By Frances Clause
“Take listeners’ ears on a journey from the first note to the last note,” Jamey Aebersold, world-renowned jazz performer, said as he gave Dana School of Music students advice on musical phrasing, improvisation and playing solos.
Aebersold was the guest artist of YSU Jazz Day and Saxophone Summit at Bliss Hall, where his clinic and master class were the highlights of Saturday’s nine-hour event.
Aebersold graduated from Indiana University with a master’s degree in saxophone in 1962 and was awarded an honorary doctorate from the same university in 1992. His summer jazz workshops, instructional books and “Jazz Play-A-Long” series continue to teach students from around the world.
“Each time we have new clinicians come to YSU’s Dana School of Music, we get the chance to gain outside insight that we wouldn’t get had these clinicians not been able to visit,” Billy McKinney, senior music education and member of Dana’s saxophone studio, said.
McKinney said as a future teacher, events like this are important because it gives him and other music majors a chance to take in new perspectives of music.
“I really learned that there is more to jazz than just playing a ton of notes in a solo,” he said. “Jamey made sure that when we play solos in jazz music that each note is carefully picked to make musical sense.”
“Jazz solos are supposed to showcase our playing abilities, sure, but they are also supposed to showcase our musical thinking when it comes to phrasing,” he added, reflecting on what Aebersold demonstrated. “Essentially, the solo must sound as musical as it is virtuosic.”
Aebersold dissected harmonic and melodic devices common in jazz, discussed improvisational techniques and challenged audience members on their music knowledge through demonstrations on saxophone and piano.
Kent Engelhardt, professor of jazz studies, said the center of Aebersold’s teaching is the idea that all musicians can improvise.

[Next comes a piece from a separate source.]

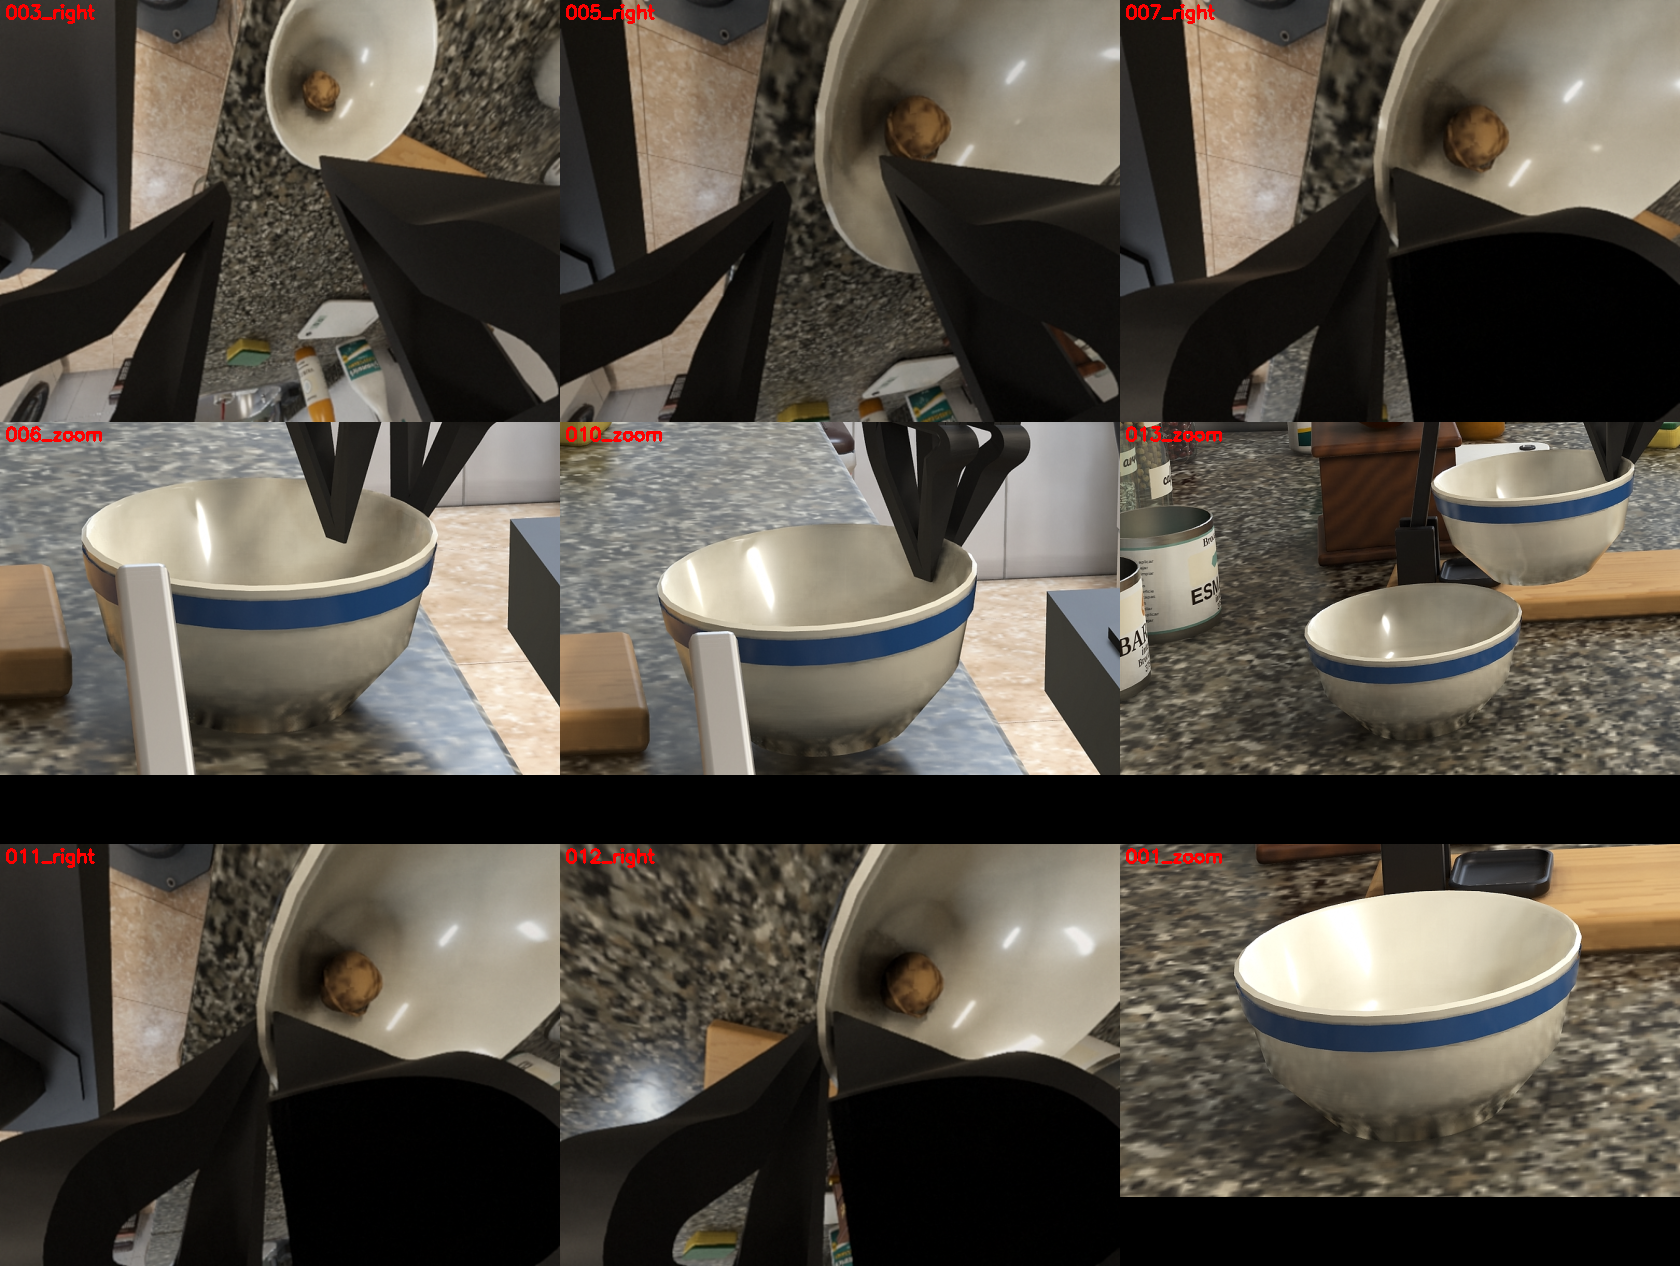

“Whether or not that means you become a great jazz player, a great blues player, a great rock-and-roll player or a great country player, [Aebersold] opens improvisation up in such a logical way to people,” he said.
Engelhardt said he was fortunate to attend two of Aebersold’s jazz camps when he was young, and it set him on the path to what he does now.
“This event shows incoming students that we’re serious about the study of jazz, and it’s also an opportunity for them to get to hear some of our really terrific student musicians and faculty play,” he said.
Aebersold joined Dana students in playing a blues composition by Clifford Brown, a jazz bebop trumpeter, during his clinic. He was later joined by Dana faculty who closed the event with the sounds of their ensemble.
“Getting to play with him after all these years was so cool,” Engelhardt said. “It’s almost as if the years melt away from him when he plays, and he seems forever young.”
Engelhardt said if there’s one thing he hopes students took away from the event, it’s that the positive energy among the ensembles at Dana is growing.
“The students have become a community,” he said. “That sense of community is really important, and that’s not always easy to find.”